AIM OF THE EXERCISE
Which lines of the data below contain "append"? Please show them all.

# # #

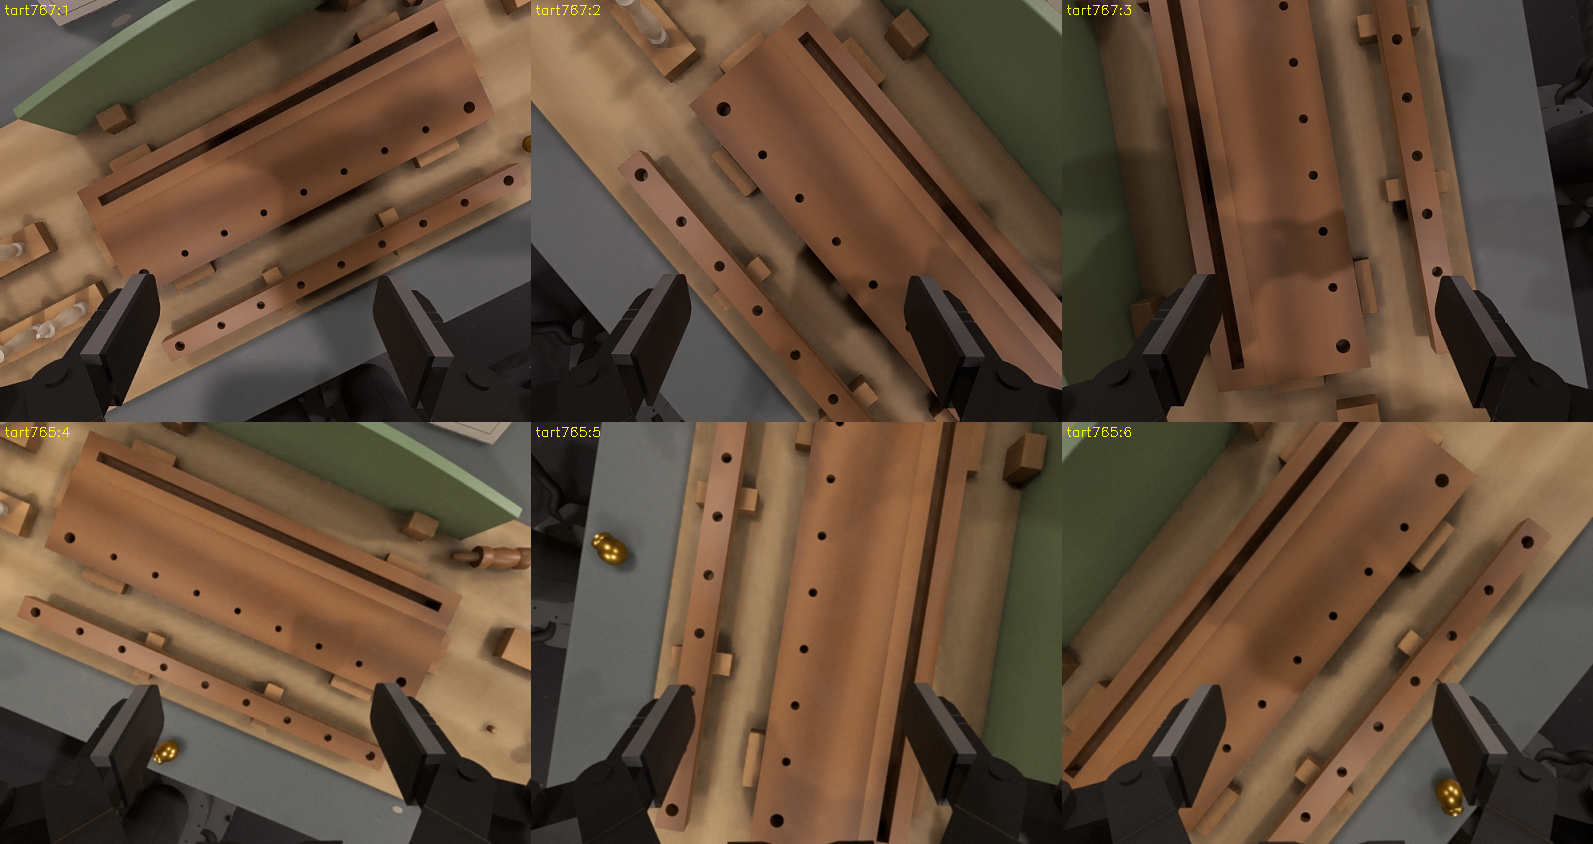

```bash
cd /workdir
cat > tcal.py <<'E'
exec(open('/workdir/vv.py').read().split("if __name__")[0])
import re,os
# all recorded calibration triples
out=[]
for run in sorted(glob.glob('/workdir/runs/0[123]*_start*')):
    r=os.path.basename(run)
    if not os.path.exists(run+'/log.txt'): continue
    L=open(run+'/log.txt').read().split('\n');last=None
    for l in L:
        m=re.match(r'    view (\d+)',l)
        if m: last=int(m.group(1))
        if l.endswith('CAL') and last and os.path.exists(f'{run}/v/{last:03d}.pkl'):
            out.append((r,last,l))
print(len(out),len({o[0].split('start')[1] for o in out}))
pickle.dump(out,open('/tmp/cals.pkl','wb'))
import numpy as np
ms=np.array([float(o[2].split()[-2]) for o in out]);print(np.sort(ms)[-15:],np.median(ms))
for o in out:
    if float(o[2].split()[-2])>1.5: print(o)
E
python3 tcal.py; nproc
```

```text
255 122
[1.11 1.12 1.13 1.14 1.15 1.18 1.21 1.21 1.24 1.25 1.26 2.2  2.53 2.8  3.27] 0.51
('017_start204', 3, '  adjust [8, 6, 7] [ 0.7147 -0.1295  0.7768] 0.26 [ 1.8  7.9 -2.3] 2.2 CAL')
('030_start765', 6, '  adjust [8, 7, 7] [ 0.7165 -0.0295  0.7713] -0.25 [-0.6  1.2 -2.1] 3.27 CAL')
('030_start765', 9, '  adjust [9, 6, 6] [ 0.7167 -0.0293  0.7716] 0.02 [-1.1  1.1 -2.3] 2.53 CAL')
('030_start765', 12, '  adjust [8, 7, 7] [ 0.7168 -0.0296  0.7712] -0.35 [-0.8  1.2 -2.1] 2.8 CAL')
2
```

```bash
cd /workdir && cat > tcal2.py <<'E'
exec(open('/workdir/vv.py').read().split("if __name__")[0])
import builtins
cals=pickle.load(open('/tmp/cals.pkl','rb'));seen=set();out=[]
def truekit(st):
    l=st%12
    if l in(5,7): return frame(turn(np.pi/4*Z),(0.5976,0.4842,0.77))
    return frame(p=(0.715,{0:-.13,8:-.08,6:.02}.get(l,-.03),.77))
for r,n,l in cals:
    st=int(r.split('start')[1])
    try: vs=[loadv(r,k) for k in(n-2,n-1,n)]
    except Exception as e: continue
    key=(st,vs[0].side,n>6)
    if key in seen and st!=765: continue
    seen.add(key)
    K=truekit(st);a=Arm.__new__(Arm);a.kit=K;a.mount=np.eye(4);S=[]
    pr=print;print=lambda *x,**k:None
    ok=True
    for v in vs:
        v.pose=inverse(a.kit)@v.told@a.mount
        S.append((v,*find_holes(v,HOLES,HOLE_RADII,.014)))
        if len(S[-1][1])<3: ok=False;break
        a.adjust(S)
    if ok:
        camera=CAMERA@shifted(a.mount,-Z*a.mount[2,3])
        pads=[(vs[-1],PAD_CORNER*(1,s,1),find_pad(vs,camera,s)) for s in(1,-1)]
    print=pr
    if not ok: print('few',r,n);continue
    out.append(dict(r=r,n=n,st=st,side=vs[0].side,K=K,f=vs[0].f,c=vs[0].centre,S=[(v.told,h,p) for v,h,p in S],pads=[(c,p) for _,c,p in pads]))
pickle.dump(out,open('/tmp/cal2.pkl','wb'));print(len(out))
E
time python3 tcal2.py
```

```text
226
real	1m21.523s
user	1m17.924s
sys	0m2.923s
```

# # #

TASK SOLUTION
            out.append((r,last,l))
        S.append((v,*find_holes(v,HOLES,HOLE_RADII,.014)))
    out.append(dict(r=r,n=n,st=st,side=vs[0].side,K=K,f=vs[0].f,c=vs[0].centre,S=[(v.told,h,p) for v,h,p in S],pads=[(c,p) for _,c,p in pads]))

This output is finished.